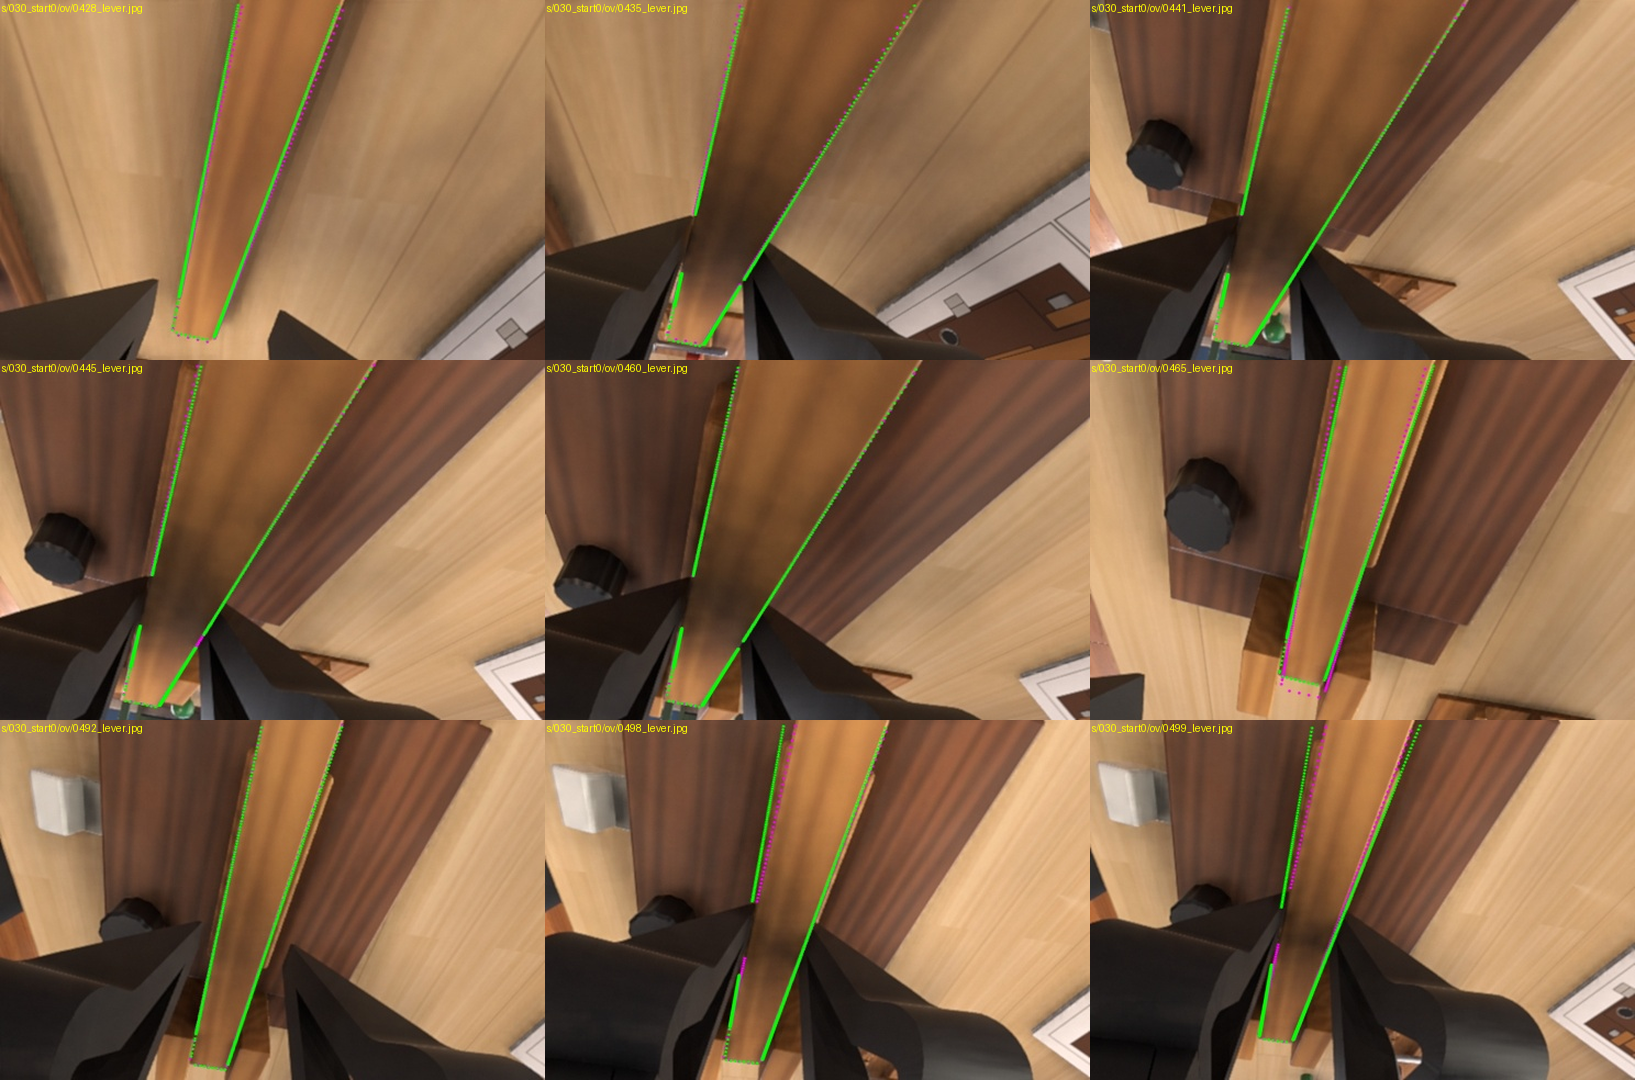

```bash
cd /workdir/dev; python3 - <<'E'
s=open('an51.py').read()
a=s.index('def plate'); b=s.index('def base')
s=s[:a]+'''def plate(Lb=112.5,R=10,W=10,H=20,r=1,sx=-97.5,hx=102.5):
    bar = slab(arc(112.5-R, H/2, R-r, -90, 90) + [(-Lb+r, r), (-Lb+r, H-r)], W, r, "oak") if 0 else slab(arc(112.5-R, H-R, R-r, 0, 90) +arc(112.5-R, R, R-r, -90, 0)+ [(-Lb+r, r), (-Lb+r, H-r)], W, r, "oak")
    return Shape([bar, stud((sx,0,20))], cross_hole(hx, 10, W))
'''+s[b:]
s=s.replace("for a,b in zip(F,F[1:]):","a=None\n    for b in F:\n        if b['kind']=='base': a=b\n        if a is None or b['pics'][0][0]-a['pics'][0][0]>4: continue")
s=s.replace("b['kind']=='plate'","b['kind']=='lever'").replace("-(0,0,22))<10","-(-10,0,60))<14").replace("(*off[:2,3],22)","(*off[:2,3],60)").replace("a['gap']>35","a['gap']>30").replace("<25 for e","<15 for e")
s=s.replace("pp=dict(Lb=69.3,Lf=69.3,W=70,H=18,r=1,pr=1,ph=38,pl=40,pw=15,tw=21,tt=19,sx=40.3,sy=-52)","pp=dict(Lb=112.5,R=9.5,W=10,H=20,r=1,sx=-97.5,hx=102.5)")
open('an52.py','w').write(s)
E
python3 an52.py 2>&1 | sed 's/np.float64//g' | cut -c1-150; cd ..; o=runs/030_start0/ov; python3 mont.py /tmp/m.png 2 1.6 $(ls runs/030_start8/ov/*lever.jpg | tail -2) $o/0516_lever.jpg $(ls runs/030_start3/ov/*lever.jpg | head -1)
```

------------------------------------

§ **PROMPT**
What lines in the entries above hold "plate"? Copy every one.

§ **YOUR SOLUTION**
a=s.index('def plate'); b=s.index('def base')
s=s[:a]+'''def plate(Lb=112.5,R=10,W=10,H=20,r=1,sx=-97.5,hx=102.5):
s=s.replace("b['kind']=='plate'","b['kind']=='lever'").replace("-(0,0,22))<10","-(-10,0,60))<14").replace("(*off[:2,3],22)","(*off[:2,3],60)").replace("a['gap']>35","a['gap']>30").replace("<25 for e","<15 for e")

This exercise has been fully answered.